Lembaga Pendidikan dan Keagamaan di Papua Terima Dana Hibah Rp 5,75 Miliar
Jayapura,- Gubernur Papua, Matius Fakhiri menyerahkan bantuan dana hibah tahun anggaran 2026 kepada sembilan lembaga keagamaan dan sekolah perintis pembangunan Papua.
Penyerahan berlangsung di Kantor Gubernur Papua, Dok II Jayapura, Senin (23/2/2026), turut dihadiri Wakil Gubernur Aryoko Rumaropen, Penjabat Sekda Christian Sohilait, para asisten Sekda, kepala OPD, serta tamu undangan lainnya.
Plt Kepala Biro Tata Pemerintahan dan Kesejahteraan Rakyat Papua, Herman Ick dalam laporannya menyampaikan bahwa total dana hibah yang bersumber dari DPA Biro Tata Pemerintahan dan Kesejahteraan Rakyat Tahun 2026 sebesar Rp5.750.000.000.
Adapun rincian bantuan tersebut meliputi, Pembangunan Gedung Klasis GKI Kota Jayapura: Rp 2 miliar, Persekutuan Gereja-Gereja di Indonesia (PGGI) Rp 500 juta, Haji Papua Rp 500 juta, pembangunan gereja GPDI Alfa Omega Hamadi Jayapura Rp 250 juta, Lembaga Pendidikan Keagamaan Adven Rp 500 juta, Lembaga Pendidikan Keagamaan Yapis Papua Rp 500 juta, Lembaga Pendidikan YPK Rp 500 juta, Lembaga Pendidikan YPPK: Rp 500 juta, Lembaga Pendidikan Keagamaan YPGI Rp500 juta.
Gubernur Matius Fakhiri alam sambutannya, menegaskan komitmen pemerintah dalam mendukung lembaga keagamaan dan pendidikan sebagai mitra strategis pembangunan di Tanah Papua.
“Sekolah-sekolah perintis berperan penting dalam mencetak generasi Papua yang cerdas dan kreatif. Pemerintah berharap lembaga keagamaan dapat berfungsi optimal dalam menjaga harmoni sosial dan memperkuat persatuan di Papua,” ujarnya.
Ia menekankan bahwa dana hibah yang diterima ini harus dikelola secara transparan, akuntabel, tepat sasaran, serta sesuai dengan peraturan perundang-undangan yang berlaku.
Menurut Gubernur, transformasi menuju “Papua Cerah” tidak dapat diwujudkan oleh pemerintah semata, melainkan membutuhkan kolaborasi sinergis antara pemerintah, lembaga keagamaan, lembaga pendidikan, dunia usaha, dan seluruh elemen masyarakat.

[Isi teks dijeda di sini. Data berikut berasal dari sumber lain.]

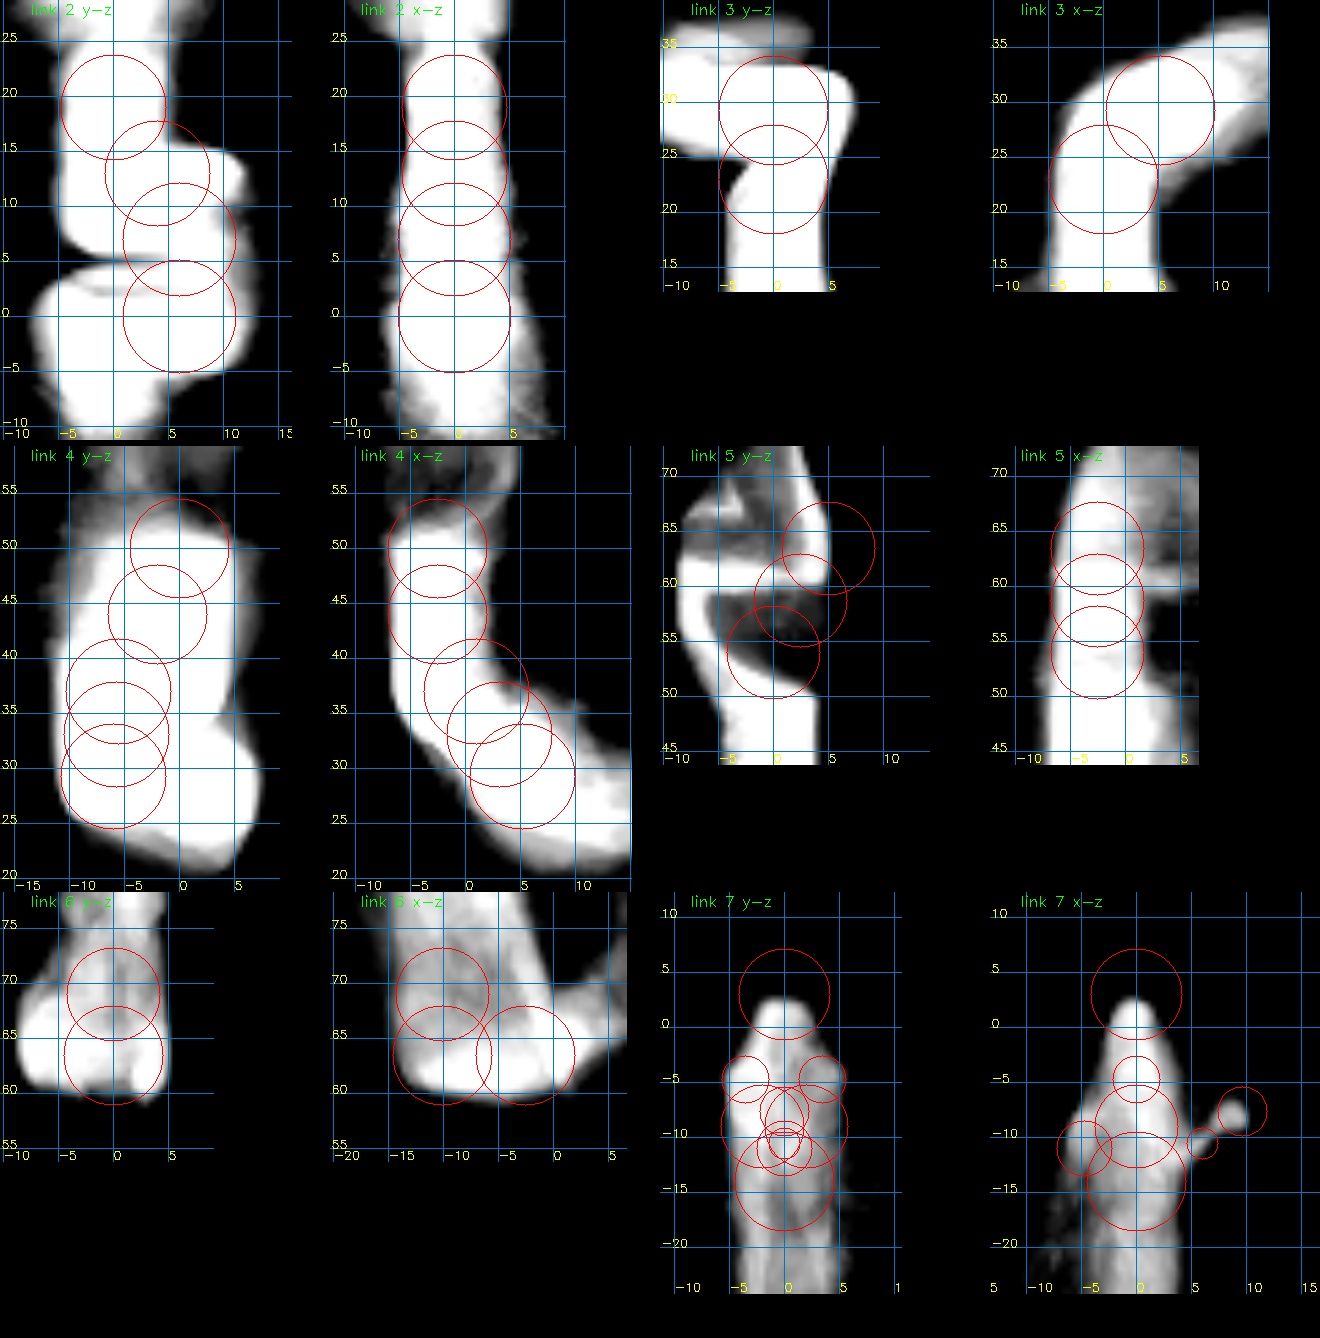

Oleh karena itu, kata Fakhiri, pemerintah perlu dukunha dan semangat gotong royong dari semua pihak untuk dapat mewujudkan Papua yang damai, sejahtera, dan berkeadilan. “Papua Cerah bukan sekadar cita-cita, tetapi masa depan yang sedang kita bangun bersama,” tegasnya.
Pada kesempatan tersebut, Gubernur Fakhiri juga menambahkan bahwa khusus pembangunan Kantor Klasis GKI Port Numbay, sejak tahun 2024 Pemerintah Provinsi Papua telah mengalokasikan bantuan sebesar Rp 4 miliar. Dengan tambahan Rp 2 miliar pada tahun 2026 ini, total bantuan pemerintah untuk pembangunan Kantor Klasis GKI Port Numbay Kota Jayapura mencapai Rp 6 miliar.
“Bantuan dana hibah ini diharapkan semakin memperkuat peran lembaga keagamaan dan pendidikan dalam meningkatkan kualitas pelayanan sosial dan pendidikan bagi masyarakat Papua.” harapnya.